We’ve had a rough ride during the past week.
On Monday our stock market fell 500 points. Later that day, Republican Vice-Presidential candidate Sarah Palin checked under her bed to make sure she had plenty of dry goods stockpiled, in case the Rapture starts early and Republicans head en masse for the haven of Alaska. She also gave the National Guard orders to turn back Democrats and other heathens at the state line.
Republican Presidential Candidate John McCain struck a stately pose and pointed out that the “Fundamentals of our economy are strong.”
On Tuesday President Bush appeared in the Rose Garden to reassure us there was no reason to panic. He stared into the teleprompter, apparently noticed someone wearing an Obama button (insert your own plausible explanation here if you don’t like mine), got miffed and stalked back into the White House without delivering his soothing recommendation to gas up and go shopping at WalMart.
Later that day Republican Presidential Candidate John McCain struck another stately pose and said, with the stern voice of conviction, that he opposed any bailout of insurance giant AIG.
On Wednesday Republican Presidential candidate John McCain reversed his career-long position in favor of Deregulation, explaining we need more regulation to stop Obama from ruining the economy. Then he said that if he were President he would fire Colonel Sanders, the CEO of Kentucky Fried Chicken. Hmmm... does the Deregulation McCain previously supported permit dead mascots to hold CEO positions?
Later that day McCain struck another stately pose (he has three, unless he is campaigning with Palin, in which case he has none) and said, with the stern voice of conviction, that he supported the newly announced bailout of insurance giant AIG.
On Thursday my cable and Internet crashed. Mustering every ounce of intellectual strength to stave off a paranoid fear that Patriot Act goons were trying to silence the righteous howl of my blog, I popped open a bottle of Pouilly-Fuisse and downed it with a box of Christmas truffles I found in the back of my freezer, figuring it was as good a time as any to write a poem about elitism, or at least to get drunk. “McCain has nine houses, not seven,” I wrote. “Obama lived on food stamps and organized the poor in heaven,” I continued. Realizing I was a better drunk than a poet, I passed out.

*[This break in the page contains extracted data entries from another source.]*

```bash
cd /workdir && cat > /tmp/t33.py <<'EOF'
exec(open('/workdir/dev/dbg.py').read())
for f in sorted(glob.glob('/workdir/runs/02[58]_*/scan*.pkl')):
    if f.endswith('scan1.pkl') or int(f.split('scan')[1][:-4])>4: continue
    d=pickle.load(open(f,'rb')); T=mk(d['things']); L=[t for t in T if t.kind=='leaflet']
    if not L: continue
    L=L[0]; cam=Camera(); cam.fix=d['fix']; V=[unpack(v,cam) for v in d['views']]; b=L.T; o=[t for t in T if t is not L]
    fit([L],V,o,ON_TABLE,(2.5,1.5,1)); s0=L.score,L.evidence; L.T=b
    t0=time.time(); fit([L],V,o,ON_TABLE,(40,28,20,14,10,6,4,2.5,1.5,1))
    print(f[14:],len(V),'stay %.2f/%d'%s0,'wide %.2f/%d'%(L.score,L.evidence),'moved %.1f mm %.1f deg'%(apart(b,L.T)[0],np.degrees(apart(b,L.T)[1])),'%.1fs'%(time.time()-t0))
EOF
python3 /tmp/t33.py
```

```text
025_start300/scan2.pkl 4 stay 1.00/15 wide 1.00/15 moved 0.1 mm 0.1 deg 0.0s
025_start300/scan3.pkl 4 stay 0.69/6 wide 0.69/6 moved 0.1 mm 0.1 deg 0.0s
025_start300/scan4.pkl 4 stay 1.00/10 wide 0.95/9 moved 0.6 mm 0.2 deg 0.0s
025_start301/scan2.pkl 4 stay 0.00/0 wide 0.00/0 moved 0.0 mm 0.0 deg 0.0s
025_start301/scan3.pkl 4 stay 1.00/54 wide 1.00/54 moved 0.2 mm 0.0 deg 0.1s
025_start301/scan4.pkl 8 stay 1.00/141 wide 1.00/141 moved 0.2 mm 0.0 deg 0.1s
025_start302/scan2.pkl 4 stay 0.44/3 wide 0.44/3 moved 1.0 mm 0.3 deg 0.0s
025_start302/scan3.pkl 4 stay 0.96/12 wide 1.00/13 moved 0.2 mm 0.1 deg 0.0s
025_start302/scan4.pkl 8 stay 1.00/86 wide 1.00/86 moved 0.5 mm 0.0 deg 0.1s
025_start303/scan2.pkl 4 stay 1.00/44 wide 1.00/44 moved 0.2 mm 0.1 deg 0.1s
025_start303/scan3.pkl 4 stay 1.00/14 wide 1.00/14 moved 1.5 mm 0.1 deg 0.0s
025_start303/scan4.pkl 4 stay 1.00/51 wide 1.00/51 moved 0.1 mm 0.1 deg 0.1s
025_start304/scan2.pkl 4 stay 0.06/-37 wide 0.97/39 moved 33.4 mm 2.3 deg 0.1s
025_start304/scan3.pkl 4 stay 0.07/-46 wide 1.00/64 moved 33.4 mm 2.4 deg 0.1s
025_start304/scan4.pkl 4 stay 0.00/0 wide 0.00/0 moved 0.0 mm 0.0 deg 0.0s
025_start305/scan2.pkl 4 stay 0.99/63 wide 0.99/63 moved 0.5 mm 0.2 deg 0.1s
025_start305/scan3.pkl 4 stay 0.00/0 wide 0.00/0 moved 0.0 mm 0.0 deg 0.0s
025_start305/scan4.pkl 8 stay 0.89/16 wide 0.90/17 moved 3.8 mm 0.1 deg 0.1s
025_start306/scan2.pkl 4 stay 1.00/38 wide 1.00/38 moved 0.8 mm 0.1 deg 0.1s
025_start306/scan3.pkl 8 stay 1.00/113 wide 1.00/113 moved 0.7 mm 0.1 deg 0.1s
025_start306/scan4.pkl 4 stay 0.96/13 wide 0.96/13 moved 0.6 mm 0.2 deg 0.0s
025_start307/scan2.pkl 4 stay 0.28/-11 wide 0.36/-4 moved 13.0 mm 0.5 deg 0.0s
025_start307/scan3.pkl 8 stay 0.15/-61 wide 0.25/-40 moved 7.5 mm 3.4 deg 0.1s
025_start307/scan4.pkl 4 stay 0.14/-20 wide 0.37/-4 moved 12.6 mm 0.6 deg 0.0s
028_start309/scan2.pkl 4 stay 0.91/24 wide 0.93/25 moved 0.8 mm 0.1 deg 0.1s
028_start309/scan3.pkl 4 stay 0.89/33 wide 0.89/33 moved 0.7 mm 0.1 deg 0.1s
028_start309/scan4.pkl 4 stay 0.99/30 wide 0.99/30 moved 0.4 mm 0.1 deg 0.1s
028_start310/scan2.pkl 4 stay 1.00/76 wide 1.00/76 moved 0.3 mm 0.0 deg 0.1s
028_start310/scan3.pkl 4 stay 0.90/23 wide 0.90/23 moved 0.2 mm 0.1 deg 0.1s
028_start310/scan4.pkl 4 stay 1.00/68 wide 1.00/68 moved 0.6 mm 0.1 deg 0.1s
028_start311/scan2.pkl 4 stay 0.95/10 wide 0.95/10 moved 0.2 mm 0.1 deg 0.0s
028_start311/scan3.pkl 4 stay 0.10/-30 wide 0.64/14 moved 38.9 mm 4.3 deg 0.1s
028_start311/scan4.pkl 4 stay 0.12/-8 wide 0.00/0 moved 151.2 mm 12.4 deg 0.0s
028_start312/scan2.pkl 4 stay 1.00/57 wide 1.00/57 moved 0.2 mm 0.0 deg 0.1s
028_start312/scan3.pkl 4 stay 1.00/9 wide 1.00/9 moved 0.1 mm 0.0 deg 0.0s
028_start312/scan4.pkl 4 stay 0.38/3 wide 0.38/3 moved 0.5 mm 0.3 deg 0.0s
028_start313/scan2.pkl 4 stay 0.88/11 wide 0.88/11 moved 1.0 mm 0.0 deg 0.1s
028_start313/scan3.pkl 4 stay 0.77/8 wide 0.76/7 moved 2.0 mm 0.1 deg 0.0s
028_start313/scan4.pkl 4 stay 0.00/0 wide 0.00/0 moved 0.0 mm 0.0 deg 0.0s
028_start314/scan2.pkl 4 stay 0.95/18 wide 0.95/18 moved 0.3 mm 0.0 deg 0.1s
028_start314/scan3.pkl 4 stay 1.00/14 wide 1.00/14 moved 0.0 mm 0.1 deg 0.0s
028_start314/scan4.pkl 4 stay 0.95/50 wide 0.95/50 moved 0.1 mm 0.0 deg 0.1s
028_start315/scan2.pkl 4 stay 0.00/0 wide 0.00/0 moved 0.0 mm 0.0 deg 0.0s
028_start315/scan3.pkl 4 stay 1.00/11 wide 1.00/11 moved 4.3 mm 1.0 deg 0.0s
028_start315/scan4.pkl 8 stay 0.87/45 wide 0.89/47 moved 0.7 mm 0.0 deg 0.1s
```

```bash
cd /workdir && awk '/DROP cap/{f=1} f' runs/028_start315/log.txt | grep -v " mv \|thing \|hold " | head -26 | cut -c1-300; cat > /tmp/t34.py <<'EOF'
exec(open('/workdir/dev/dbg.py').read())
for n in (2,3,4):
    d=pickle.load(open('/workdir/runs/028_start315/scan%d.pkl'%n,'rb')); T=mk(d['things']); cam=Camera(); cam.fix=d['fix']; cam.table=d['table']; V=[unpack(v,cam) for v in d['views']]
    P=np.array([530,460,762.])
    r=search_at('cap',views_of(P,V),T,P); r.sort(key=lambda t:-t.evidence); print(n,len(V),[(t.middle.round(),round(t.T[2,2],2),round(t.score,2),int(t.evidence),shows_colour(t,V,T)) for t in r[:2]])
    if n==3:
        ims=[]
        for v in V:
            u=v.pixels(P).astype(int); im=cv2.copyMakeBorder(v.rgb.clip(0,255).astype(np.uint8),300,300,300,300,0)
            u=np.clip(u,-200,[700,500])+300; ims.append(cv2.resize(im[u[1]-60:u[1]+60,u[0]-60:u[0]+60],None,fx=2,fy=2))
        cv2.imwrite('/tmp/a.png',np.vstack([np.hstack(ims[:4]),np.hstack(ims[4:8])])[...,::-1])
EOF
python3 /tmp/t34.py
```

On Friday morning I awoke to find that my cable was back up, that President Bush has proposed we bail out the stock market with taxpayer funds we don’t have and aren’t likely to pull out of our asses any time soon, and that the stock market was soaring in joyous appreciation. Brokers scampered like geckos up their skyscraper walls to windows they had jumped from earlier in the week, chanting, “Greed is Good.” Well, what would YOU do if your neighbors took up a collection and paid off your credit card debt, your mortgage and your car loans, then dropped that pesky lawsuit against you for stealing Social Security checks from their mailboxes?
Now it’s Monday again.
The dust is settling from last week’s stock market crash (Adjustment, my portfolio!) and the bailout, in the morning sunlight, doesn’t look nearly as good as when we dragged it home from the bar over the weekend. It looks tired and old, like something we’ve seen before… remember the Patriot Act? This, too, was hastily crafted to meet an emergency, and Congress was so pressured to pass it that many didn’t read its provisions.
Now Bush is pressuring Congress to “act urgently” again, and greenlight a bailout that is sloppier than an unwanted sexual advance from Bill O’Reilly: It would give the Bush administration the authority to spend $700 BILLION on the bailout, plus economic intervention powers so sweeping that they have no precedent in U.S. history. The Treasury would be empowered to act unilaterally. No court or administrative body could review its decisions, and once the “emergency legislation” is approved, Bush could raise the $700 Billion by methods not subject to Congress’ traditional power of the purse.
Somewhere in the plan, there probably is also a no-bid contract waiting to be assigned to Haliburton.
So, what strategic watering hole should we head for now?
Should we say, “No!” to the bailout, creating another battlefront in our contentious Presidential race?
Should we make room in the Presidential debate for those who believe the financial crisis was staged, much as they think 9-11 was staged, to distract us from the real issues of the economy, the war and the economy?
Should we fake a heart attack for Joe Biden so he can gracefully resign his candidacy, clearing a path for Hillary to arrive in shining armor on a white steed and save us? (Anyone who can guess the number of friends who have suggested exactly that will win my Bear-Stearns stock.)
Induce a collective medical coma that will last until the morning of November 5, leaving strict instructions to revive us only for President Obama’s acceptance speech? Failing that, should we donate our bodies to medical research in another country, since science will no longer be funded in a McCain/Palin America?
No. Those are loser moves.
Instead, we should stop pretending this isn’t a fight to the death for the freedoms we cherish, because that’s exactly what it is, and devote our time to phone banking, registering new voters, volunteering to drive shut-ins to the polls, and generally behaving like winners.
Innkeeper! Fresh horses for my Dems!